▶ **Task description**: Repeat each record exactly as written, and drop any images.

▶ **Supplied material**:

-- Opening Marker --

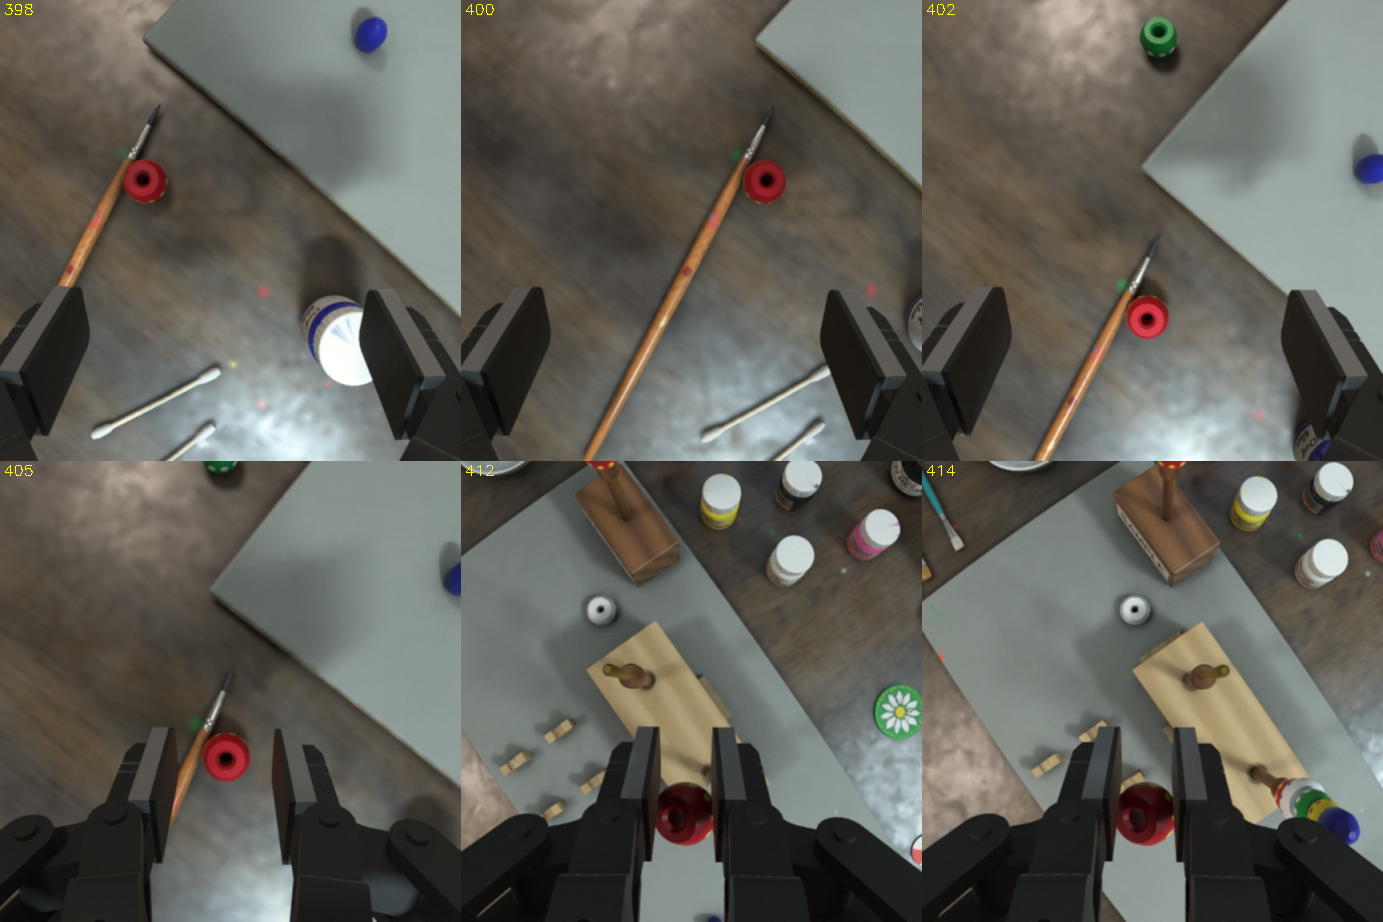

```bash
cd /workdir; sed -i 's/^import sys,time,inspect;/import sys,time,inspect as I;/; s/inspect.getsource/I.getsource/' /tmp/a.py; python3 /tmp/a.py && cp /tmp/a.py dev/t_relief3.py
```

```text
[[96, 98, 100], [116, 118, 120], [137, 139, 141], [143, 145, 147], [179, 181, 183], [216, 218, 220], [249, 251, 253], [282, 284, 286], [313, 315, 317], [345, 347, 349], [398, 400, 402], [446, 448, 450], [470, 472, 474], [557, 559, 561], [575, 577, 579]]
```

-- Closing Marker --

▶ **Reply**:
```bash
cd /workdir; sed -i 's/^import sys,time,inspect;/import sys,time,inspect as I;/; s/inspect.getsource/I.getsource/' /tmp/a.py; python3 /tmp/a.py && cp /tmp/a.py dev/t_relief3.py
```

```text
[[96, 98, 100], [116, 118, 120], [137, 139, 141], [143, 145, 147], [179, 181, 183], [216, 218, 220], [249, 251, 253], [282, 284, 286], [313, 315, 317], [345, 347, 349], [398, 400, 402], [446, 448, 450], [470, 472, 474], [557, 559, 561], [575, 577, 579]]
```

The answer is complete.